Reata will prepare and file a proxy statement with the U.S. Securities and Exchange Commission (the “SEC”) and, subject to certain exceptions, the Reata Board will recommend that the Merger Agreement be adopted by Reata’s stockholders at the Reata Special Meeting. Prior to the receipt of the Reata Stockholder Approval, the Reata Board may withdraw or modify its recommendation that Reata’s stockholders adopt the Merger Agreement and approve the transactions contemplated thereby if it, after consultation with its financial advisor(s) and outside legal counsel, determines in good faith (i) that it has received a Superior Proposal or (ii) an Intervening Event (as defined in the Merger Agreement) has occurred, in each case, subject to providing notice to Biogen and complying with other specified conditions, including giving Biogen the opportunity to propose revisions to the terms of the transaction contemplated by the Merger Agreement during a match right period.
Closing Conditions
The obligation of the parties to consummate the Merger is subject to certain customary conditions, including: (i) receipt of the Reata Stockholder Approval, (ii) the expiration or termination of the applicable waiting period under the Hart-Scott-Rodino Act of 1976, and (iii) the absence of any law or order prohibiting or otherwise preventing the consummation of the acquisition of the Reata Common Stock by Biogen or the Merger.

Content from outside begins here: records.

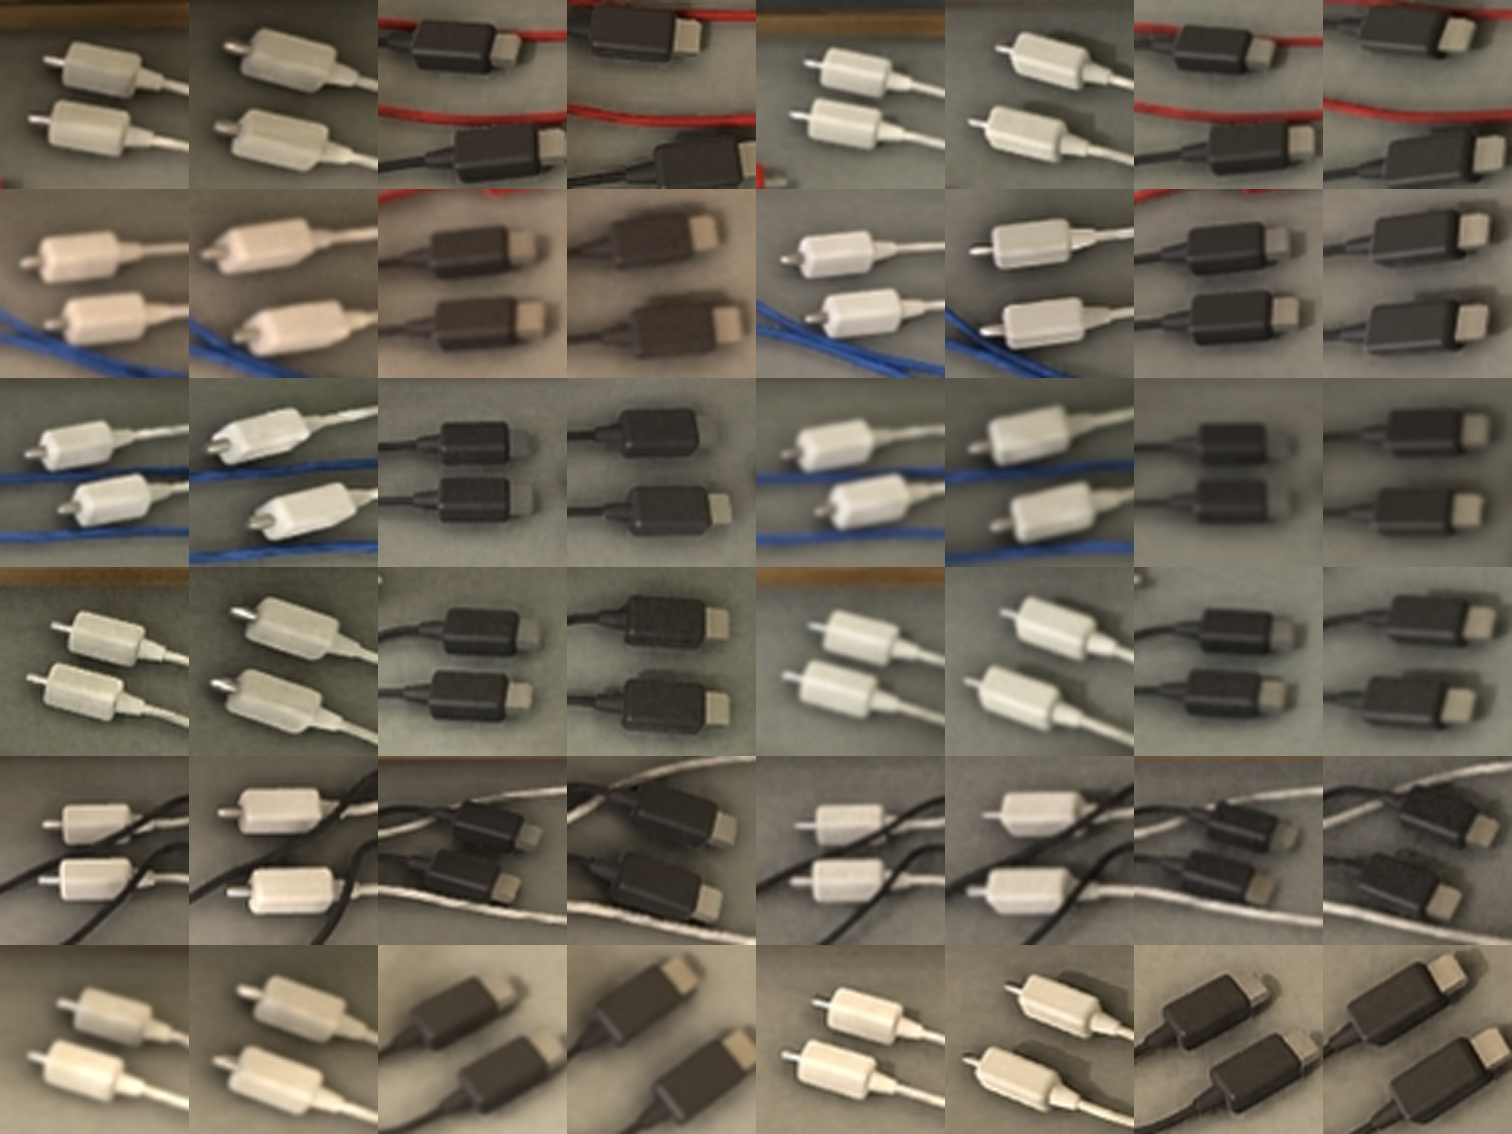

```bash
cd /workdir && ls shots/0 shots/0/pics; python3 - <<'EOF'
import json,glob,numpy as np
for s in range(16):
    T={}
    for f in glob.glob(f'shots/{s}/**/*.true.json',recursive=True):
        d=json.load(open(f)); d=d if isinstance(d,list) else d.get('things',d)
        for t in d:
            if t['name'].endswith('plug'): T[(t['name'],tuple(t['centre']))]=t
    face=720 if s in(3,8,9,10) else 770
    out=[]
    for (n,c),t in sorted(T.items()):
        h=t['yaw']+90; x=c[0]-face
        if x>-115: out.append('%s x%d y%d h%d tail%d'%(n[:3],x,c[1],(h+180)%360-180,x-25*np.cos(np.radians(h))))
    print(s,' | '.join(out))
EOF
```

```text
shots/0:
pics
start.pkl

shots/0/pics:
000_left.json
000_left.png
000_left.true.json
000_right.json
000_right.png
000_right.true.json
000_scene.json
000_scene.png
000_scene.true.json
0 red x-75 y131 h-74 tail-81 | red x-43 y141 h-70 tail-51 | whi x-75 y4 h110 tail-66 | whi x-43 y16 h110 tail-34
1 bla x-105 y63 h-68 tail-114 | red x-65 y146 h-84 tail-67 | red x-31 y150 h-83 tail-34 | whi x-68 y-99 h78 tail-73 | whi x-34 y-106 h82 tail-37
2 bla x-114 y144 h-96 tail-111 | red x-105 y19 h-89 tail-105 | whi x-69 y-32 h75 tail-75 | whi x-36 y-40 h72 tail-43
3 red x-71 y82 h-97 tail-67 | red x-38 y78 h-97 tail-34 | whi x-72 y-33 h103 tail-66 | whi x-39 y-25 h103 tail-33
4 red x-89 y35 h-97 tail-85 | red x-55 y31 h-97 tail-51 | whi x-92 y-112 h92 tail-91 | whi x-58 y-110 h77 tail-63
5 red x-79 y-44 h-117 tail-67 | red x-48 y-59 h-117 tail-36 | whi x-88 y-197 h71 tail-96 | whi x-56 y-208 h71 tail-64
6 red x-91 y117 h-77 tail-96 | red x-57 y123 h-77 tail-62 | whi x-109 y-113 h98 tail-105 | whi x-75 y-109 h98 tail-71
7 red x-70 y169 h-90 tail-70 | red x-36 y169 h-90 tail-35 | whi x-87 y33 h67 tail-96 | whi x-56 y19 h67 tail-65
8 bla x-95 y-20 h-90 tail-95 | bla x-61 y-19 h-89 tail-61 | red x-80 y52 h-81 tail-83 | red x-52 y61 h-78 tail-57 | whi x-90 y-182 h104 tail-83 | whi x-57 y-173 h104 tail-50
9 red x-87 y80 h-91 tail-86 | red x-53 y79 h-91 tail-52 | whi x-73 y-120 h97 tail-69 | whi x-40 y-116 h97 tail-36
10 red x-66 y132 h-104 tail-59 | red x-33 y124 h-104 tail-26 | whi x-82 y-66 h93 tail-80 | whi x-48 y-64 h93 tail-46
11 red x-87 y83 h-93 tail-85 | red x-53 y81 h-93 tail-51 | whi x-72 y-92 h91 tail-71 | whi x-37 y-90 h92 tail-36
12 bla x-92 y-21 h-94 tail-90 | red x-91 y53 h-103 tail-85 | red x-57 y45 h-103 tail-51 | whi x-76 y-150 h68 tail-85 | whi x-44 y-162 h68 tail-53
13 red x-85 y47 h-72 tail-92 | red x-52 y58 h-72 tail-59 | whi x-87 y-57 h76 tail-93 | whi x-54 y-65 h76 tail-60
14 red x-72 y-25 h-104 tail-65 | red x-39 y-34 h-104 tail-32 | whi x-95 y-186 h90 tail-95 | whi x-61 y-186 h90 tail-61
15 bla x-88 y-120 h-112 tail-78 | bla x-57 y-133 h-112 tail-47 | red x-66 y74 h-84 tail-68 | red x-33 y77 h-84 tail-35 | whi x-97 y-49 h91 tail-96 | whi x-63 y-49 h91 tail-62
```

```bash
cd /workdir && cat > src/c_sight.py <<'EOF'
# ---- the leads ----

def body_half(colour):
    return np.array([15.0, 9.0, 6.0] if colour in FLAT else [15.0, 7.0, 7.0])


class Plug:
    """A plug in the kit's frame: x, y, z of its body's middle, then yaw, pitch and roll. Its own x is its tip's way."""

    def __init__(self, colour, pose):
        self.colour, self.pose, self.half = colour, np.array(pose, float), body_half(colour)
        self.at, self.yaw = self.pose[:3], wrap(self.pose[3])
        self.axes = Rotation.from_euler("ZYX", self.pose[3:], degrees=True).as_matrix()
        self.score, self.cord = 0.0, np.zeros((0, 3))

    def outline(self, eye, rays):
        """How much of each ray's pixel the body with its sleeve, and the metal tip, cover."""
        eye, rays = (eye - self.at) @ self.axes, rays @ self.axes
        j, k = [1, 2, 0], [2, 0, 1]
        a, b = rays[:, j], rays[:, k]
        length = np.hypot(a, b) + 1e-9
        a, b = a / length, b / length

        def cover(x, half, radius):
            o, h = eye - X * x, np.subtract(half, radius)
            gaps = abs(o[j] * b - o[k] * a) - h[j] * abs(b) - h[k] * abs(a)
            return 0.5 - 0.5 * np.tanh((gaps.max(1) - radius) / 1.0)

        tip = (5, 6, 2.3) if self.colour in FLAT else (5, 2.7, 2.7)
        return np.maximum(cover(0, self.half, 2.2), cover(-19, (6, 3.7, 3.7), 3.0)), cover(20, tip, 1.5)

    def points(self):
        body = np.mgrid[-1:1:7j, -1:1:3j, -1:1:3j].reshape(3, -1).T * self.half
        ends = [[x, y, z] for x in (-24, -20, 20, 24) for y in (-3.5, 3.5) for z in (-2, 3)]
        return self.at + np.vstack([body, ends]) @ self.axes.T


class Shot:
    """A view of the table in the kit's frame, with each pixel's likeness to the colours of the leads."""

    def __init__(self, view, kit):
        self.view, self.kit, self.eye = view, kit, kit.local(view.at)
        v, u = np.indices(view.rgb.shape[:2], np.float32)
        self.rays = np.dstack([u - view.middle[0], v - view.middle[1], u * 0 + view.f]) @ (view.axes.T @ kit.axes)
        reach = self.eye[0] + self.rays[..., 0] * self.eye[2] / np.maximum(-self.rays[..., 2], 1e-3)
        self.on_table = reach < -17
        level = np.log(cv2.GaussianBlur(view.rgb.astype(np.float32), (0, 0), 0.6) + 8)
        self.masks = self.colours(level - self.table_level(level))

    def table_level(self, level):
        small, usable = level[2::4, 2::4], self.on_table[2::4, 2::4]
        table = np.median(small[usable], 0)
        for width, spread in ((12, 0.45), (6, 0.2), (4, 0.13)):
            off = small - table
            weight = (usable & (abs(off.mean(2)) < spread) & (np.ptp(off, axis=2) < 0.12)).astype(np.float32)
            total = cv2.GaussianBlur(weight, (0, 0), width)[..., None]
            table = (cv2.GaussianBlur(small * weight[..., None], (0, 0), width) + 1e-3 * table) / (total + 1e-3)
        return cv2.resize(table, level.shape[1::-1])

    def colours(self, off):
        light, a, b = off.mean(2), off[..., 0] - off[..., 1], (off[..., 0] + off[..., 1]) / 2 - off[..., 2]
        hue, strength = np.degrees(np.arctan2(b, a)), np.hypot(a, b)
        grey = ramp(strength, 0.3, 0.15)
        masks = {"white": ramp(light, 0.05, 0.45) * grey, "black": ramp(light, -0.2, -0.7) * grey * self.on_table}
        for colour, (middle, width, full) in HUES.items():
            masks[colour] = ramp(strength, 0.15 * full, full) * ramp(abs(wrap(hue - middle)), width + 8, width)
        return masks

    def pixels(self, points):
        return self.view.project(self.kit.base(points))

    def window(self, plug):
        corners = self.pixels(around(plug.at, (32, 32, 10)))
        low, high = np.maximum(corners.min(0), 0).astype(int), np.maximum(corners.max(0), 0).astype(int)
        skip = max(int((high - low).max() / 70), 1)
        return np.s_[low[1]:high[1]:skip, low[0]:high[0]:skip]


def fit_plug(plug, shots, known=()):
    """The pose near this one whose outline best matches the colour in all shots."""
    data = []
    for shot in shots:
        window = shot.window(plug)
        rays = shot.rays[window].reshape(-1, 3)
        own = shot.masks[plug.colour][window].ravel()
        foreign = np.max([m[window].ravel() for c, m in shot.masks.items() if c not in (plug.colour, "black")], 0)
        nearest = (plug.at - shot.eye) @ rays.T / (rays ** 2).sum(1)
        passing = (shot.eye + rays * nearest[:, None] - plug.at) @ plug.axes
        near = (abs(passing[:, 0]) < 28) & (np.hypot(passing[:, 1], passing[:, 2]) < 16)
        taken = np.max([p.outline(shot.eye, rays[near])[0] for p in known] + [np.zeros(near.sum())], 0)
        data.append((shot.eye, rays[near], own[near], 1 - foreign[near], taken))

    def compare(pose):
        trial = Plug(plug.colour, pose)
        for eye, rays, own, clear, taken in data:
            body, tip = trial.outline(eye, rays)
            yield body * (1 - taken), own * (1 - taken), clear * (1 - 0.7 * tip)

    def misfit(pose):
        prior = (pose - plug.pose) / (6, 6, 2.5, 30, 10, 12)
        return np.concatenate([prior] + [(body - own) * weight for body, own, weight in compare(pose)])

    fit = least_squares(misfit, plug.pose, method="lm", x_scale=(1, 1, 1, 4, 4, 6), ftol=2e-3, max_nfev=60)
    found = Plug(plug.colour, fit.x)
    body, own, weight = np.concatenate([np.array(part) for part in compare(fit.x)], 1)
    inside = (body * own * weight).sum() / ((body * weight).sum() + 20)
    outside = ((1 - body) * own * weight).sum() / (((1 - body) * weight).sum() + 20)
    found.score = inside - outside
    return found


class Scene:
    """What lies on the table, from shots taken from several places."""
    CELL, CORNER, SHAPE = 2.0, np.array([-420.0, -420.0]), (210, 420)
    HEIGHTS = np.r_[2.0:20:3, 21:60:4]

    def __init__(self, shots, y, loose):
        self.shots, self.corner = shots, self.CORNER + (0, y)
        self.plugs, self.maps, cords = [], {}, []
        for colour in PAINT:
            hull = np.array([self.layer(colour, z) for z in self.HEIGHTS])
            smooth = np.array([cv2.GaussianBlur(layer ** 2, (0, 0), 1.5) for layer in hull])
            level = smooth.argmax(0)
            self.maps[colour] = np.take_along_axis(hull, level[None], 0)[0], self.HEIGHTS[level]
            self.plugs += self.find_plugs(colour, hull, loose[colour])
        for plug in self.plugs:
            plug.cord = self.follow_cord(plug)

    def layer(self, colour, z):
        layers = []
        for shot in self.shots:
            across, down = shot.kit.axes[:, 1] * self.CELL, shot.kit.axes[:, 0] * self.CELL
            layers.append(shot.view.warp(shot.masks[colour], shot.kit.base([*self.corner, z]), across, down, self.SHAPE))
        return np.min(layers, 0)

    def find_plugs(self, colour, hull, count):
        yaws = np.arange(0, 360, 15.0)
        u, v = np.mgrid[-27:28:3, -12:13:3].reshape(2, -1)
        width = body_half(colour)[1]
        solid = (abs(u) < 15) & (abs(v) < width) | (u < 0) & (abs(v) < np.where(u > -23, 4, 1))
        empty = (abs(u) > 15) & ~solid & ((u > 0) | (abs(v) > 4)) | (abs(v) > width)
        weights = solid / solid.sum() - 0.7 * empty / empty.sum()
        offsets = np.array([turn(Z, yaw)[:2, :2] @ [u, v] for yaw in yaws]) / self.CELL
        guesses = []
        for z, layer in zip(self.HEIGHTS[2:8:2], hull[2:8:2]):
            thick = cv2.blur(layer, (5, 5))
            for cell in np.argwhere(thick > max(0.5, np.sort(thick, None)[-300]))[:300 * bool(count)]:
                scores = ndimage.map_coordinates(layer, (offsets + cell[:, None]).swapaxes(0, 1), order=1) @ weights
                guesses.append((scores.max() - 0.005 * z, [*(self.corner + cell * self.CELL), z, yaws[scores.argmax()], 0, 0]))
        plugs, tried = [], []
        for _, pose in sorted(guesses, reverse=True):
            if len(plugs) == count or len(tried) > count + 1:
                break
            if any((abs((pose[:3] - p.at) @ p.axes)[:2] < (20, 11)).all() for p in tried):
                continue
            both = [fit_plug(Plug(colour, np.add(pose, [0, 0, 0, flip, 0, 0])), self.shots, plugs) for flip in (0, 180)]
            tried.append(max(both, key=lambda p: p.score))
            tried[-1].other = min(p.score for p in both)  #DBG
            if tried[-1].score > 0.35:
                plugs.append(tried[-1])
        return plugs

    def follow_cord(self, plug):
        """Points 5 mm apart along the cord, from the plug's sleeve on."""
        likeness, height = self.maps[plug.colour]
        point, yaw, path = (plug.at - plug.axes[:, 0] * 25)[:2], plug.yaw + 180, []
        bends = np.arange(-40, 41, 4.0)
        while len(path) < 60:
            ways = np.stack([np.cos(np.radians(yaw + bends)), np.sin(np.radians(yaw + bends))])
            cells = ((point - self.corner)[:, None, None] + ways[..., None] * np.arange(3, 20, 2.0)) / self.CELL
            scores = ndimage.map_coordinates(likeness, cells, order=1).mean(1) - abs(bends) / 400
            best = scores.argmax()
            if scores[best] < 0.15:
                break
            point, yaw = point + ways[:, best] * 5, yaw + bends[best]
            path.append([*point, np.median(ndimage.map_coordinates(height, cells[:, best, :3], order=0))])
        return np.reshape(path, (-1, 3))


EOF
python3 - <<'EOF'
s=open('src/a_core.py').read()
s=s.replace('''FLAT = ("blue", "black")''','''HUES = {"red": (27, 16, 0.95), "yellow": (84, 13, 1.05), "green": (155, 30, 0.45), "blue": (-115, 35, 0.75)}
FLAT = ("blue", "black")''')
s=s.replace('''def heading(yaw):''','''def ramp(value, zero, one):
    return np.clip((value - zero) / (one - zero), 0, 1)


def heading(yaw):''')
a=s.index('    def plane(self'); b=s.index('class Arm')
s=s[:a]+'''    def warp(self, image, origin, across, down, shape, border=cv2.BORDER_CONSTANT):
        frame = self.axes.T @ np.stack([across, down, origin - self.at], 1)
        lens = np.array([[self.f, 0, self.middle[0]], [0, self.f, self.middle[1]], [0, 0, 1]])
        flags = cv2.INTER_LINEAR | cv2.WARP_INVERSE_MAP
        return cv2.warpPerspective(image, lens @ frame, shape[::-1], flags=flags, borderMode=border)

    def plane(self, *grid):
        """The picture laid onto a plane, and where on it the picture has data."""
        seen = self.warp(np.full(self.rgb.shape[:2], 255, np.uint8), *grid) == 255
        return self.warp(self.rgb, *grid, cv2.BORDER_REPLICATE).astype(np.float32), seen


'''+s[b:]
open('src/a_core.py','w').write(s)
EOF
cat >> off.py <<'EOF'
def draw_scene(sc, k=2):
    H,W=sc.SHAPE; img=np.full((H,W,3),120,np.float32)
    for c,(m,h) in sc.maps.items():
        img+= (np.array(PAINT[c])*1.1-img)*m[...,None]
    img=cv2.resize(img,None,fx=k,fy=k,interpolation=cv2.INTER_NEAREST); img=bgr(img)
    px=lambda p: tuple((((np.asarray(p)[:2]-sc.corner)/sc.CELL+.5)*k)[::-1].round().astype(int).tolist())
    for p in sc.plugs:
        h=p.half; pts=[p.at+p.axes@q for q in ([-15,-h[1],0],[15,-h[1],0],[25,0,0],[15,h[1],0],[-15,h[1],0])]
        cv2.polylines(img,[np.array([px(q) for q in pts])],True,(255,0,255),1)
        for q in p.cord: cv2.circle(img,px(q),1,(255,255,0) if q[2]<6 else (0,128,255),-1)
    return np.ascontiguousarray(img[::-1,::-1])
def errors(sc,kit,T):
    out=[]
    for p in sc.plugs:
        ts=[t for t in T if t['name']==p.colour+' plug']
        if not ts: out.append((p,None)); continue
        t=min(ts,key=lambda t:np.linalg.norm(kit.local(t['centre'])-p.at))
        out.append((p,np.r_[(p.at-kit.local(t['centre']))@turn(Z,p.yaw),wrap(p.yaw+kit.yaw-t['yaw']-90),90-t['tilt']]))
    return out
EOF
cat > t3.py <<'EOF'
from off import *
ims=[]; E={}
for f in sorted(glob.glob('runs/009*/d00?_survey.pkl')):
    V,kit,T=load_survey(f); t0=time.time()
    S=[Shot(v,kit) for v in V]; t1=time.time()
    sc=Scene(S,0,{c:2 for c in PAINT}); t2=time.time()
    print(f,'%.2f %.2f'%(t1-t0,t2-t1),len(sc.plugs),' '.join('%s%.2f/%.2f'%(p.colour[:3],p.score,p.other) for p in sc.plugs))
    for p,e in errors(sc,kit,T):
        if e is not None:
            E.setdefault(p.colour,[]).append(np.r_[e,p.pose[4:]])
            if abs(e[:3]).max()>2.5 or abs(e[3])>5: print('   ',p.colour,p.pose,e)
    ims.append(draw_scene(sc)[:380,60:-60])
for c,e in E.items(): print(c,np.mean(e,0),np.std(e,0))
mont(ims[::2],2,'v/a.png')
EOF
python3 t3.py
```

In addition, each of and Biogen’s and Reata’s obligations to consummate the Merger are subject to certain matters, including: (i) the accuracy of the representations and warranties given by the other party (subject to customary materiality qualifiers), and (ii) performance, and compliance with, in all material respects, the agreements and covenants required to be performed, or complied with, by the other party under the Merger Agreement. Biogen’s obligation to consummate the Merger is also subject to (i) the non-occurrence of a Company Material Adverse Effect (as defined in the Merger Agreement), (ii) the absence of any law or order that is in effect and imposes a Burdensome Condition (as defined in the Merger Agreement) and (iii) the absence of any pending legal proceeding that seeks to (A) have the effect of making illegal or prohibiting or otherwise preventing the consummation of the acquisition of the Reata Common Stock by Biogen or Merger Sub or (B) impose a Burdensome Condition. The Merger Agreement does not contain a financing condition.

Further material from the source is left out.